Eyes tell the tale of false linguistic memories

Krist Schubilske (left) and research partner Jasen Sonnen stand in front of their poster at the UWM Undergraduate Research Symposium in April. They assisted Linguistics professor Anne Pycha in researching false linguistic memories and pupil dilation. Photo courtesy of Krist Schubilske.

Krist Schubilske found her Linguistic research to be eye-opening. Literally.

Schubilske spent her senior year at UWM as a research assistant for Linguistics professor Anne Pycha. Dr. Pycha is looking into false memories and our physiological responses. Specifically, if we think we heard a word but we really didn’t, do our eyes tell the tale?

At the basis of this question is a phenomenon known as false linguistic memory – when we remember hearing a word that wasn’t actually spoken. For example, think of the word “cat”, and then make a list of about 15 words that sound similar – cap, bat, at, cab, etc.

“The idea is that if you play someone that list but not the word it’s related to, people remember about 80 percent of the time that they’ve heard the word ‘cat’, even though they didn’t hear it,” Schubilske said.

That’s because similar-sounding words are stored in the same “file drawer” of the brain.

“During speech perception, our brain is activating a bunch of different words at the same time,” Schubilske said. “When you hear a word, your brain is also accessing the words that sound like it and have definitions that are close to it. With a word like cat, you’d also be accessing words that are in semantic associations, like ‘kitten’ or ‘meow.’”

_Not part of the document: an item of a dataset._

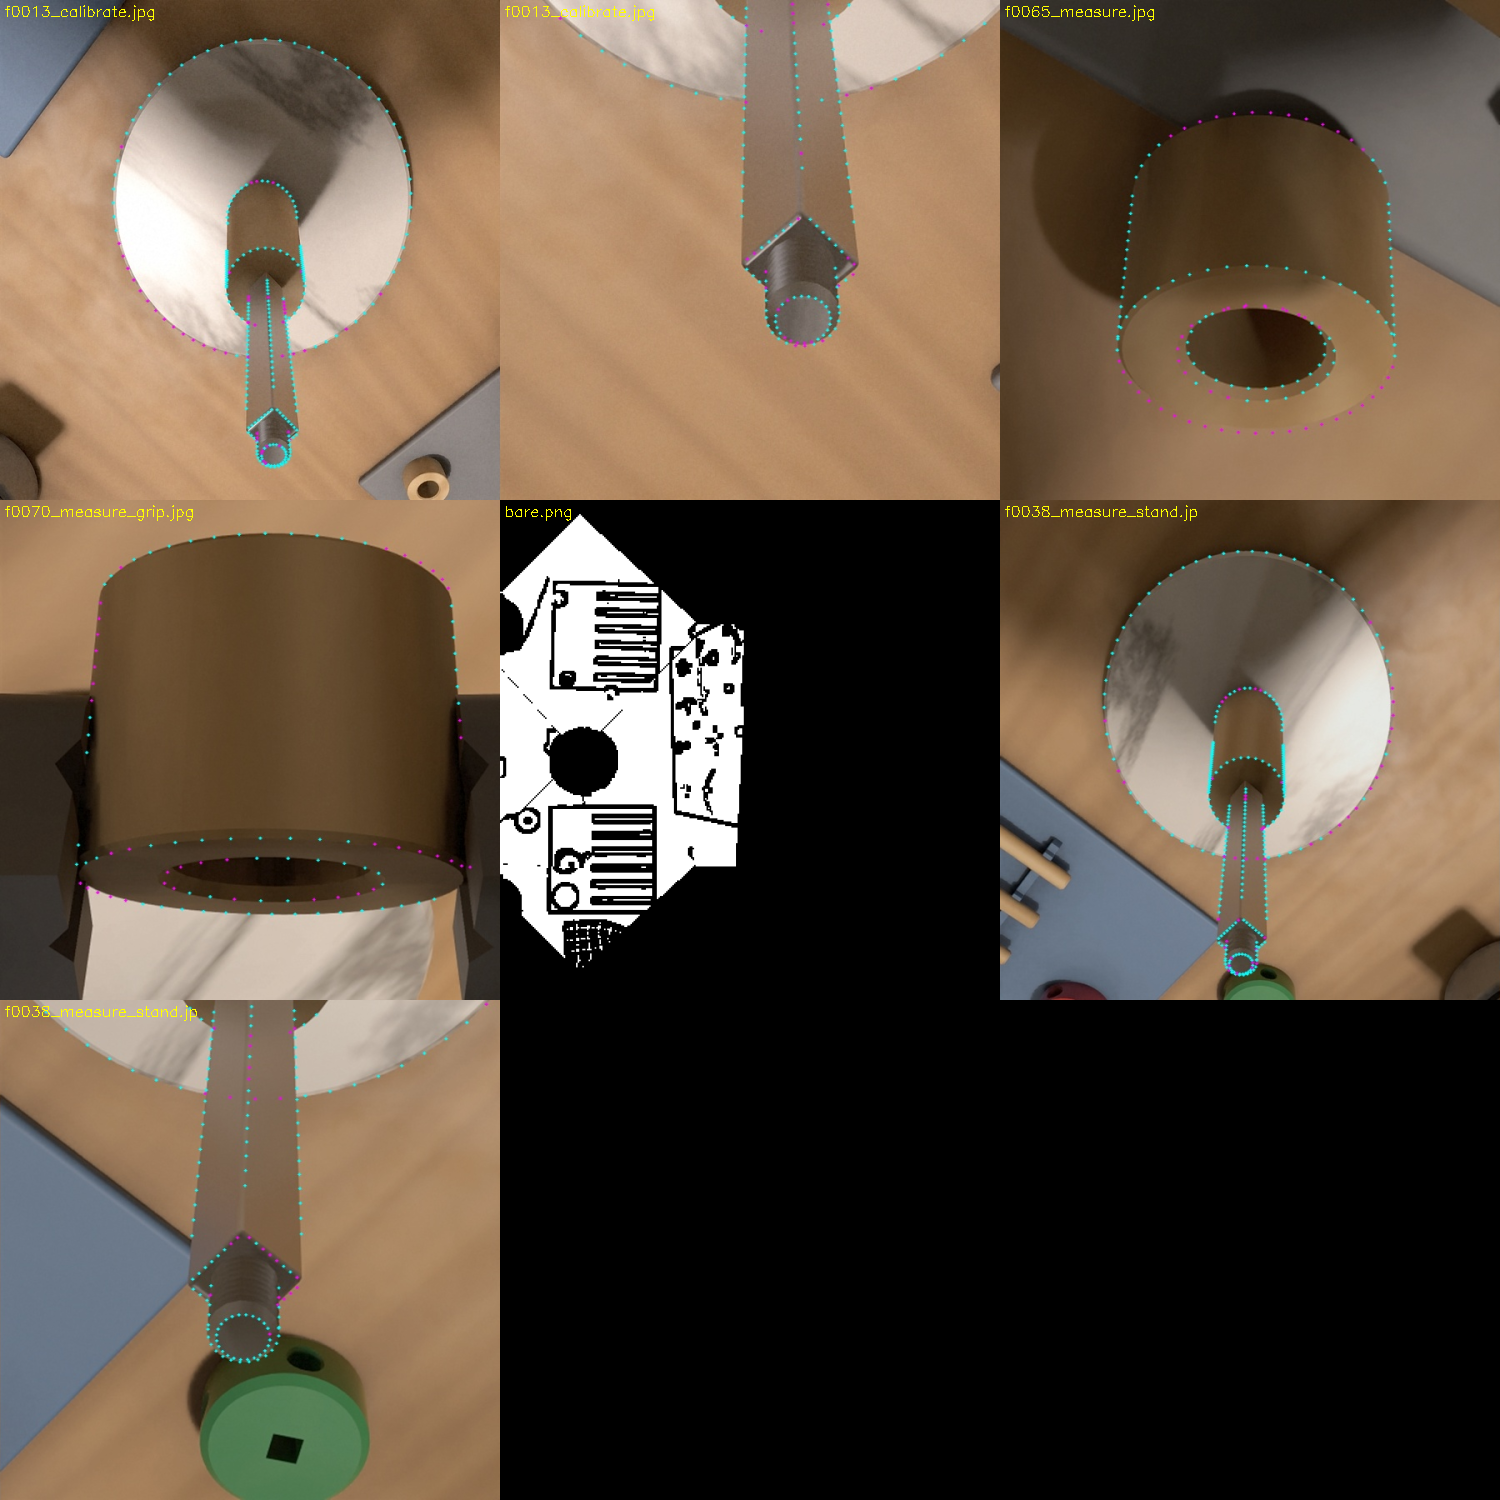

Studies surrounding false linguistic memories have been done before, but Pycha took the research a step further. Using a machine called an EyeLink 1000 that tracks eye movement, she and her research assistants, Schubilske and another student named Jasen Sonnen, took a careful look at their subjects’ pupils as they listened to the lists of words designed to elicit false linguistic memories. The researchers would play a list of about 15 or so words related to a “critical item” – like the word cat – and then ask their research subjects if they remembered hearing the critical item, though the word had never been played.

Pycha and her assistant were looking at the Old/New Effect. If you hear a word that you’ve recently heard before, your pupil will dilate slightly more than if you were to listen to a new word. They wanted to determine if there was a difference in pupil dilation between real linguistic memories versus fake linguistic memories – old words and new words.

“What we did find is that the pupil actually does dilate slightly bigger for words that you’re having a false memory for,” Schubilske said. “That was really exciting to find because in all the false memory studies that have been done in the past, … there wasn’t the capacity to capture the difference between any sort of response for the real memories and the false memories.”

Pupils dilate due to all sorts of reasons, from light exposure to what researchers term “cognitive load” – some experiments revealed that subjects’ pupils dilated more when viewing a long string of written numbers versus a shorter string.

Only recently have scientists discovered the Old/New Effect.

“To my mind, this deepens the mystery, because, unlike remembering a long string of numbers, hearing an old word should not be a task that requires a lot of cognitive load. Given this, I’d venture say that there is not even any agreement on what cognitive factors cause the pupil to dilate,” Pycha said.

In the future, Schubilske envisions that this research will not only help us understand how our brains decode language, but it might also open a new avenue for exploring diseases like Alzheimer’s and dementia.

Schubilske and Sonnen presented their research at the UWM Undergraduate Research Symposium in April this year. For Schubilske, it was the culmination of one of the defining elements of her undergraduate career.

“I am privileged to go to a top-tier research university,” she said. “It was by far the best experience of my undergrad career to do some hands-on work and apply theory in actual research settings, and get to practice with other people.”